Ancien(ne) Directeur de programme Angleterre  du 01/07/2010  au 30/06/2016

Direction de programme : Au sujet du non-soi

Résumé : Le programme vise à interroger de manière systématique le statut du « sujet » dans le contexte bouddhique, notamment au Cambodge depuis l’adoption du bouddhisme theravada entre les 13e et 15e siècles. On se trouve face à une situation culturelle où le « soi » en tant qu’entité distincte de « l’autre » n’existe pas. L’expérience du non-soi n’impliquerait ni une expérience de l’autre en tant qu’autre vis-à-vis d’un sujet (au sens occidental) classique, ni un « autrement qu’être » au sens Levinasien où le sujet ne se constitue que dans la rencontre avec l’autre. Elle relèverait plutôt d’une expérience du soi (si on peut encore se servir du mot dans ce contexte) en tant que dépossédé de lui-même de manière radicale, un « soi » n’émergeant qu’en tant que site de mise en abîme radicale de toute possibilité de subjectivité.
Les bases du projet seront posées dans un large contexte bouddhique. Privilégiant l’analyse des croisements des points de vue esthétique et politique du « sujet », les recherches s’appuieront sur textes et oeuvres d’art canoniques pour traverser diverses périodes historiques et aires géographiques. Le travail de François Jullien, et notamment son étude du nu entre l’Europe et la Chine, servira de point de repère, là où il distingue entre « Orient » et « Occident » selon une série d’oppositions qui trouvent un écho certain dans notre projet.
Il s’agira ensuite d’examiner de près plusieurs pratiques rituelles khmères qu’on peut mettre en rapport avec la doctrine du non-soi.

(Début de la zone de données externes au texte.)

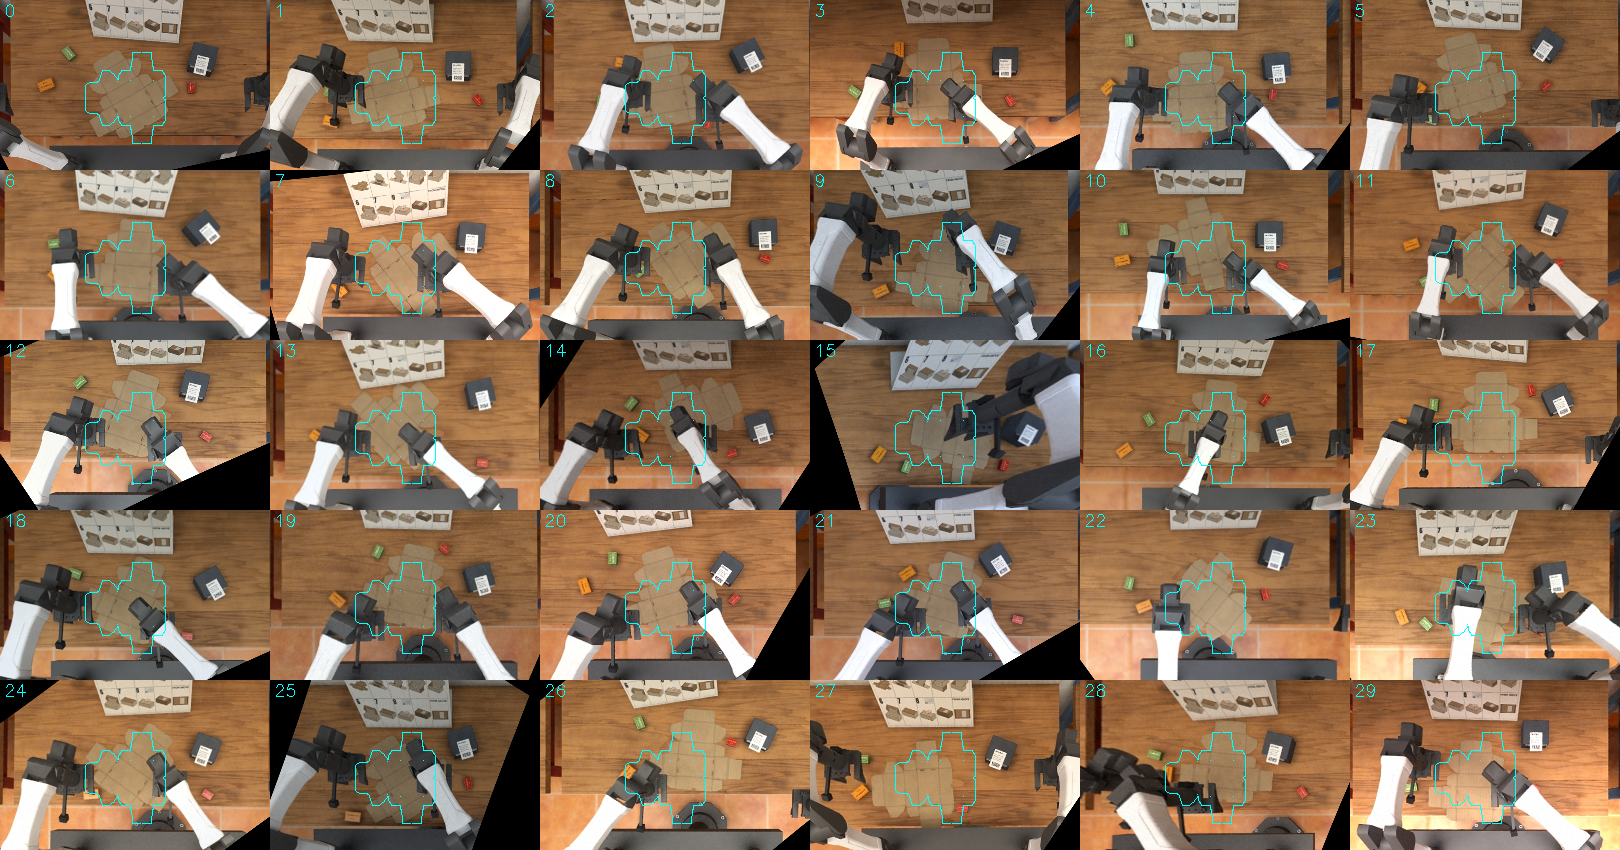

Il s’agit tout d’abord d’interroger la possibilité même de ce qu’on appelle la commémoration, dans la mesure où cela suppose qu’on commémore ce qui a trait à quelqu’un, à travers certaines pratiques religieuses fondées dans la doctrine du non-soi. Les « archives » de la vie du Bouddha participent à une opération de mise en abîme où c’est la possibilité (ou l'impossibilité) de commémorer qui est elle-même commémorée.
C’est à partir de ces réflexions que nous rouvrirons le débat sur l’aniconique dans l’histoire de l’art bouddhique, pour ensuite engager une réflexion sur l’État bouddhique. Il faut entendre l’oxymore ou l’antinomie de cette expression. Dans la mesure où il n’est pas sûr qu’un tel État puisse exister, en droit ou en fait, la formulation ne peut se comprendre comme une description ontologique, mais seulement comme un vœux ou un souhait, appelant à un avenir toujours à réaliser. Les recherches nous mèneront à la question des États bouddhiques contemporains qui se mettent en chemin vers la démocratie, et du processus complexe de traduction politique et rhétorique par lequel ceux-ci rattachent leurs origines démocratiques à une religion, si c’en est une, dont les origines se situent en dehors de la tradition européenne.
Un questionnement de la place de la différence sexuelle au sein des formulations – théoriques et pratiques – du non-soi traversera les recherches.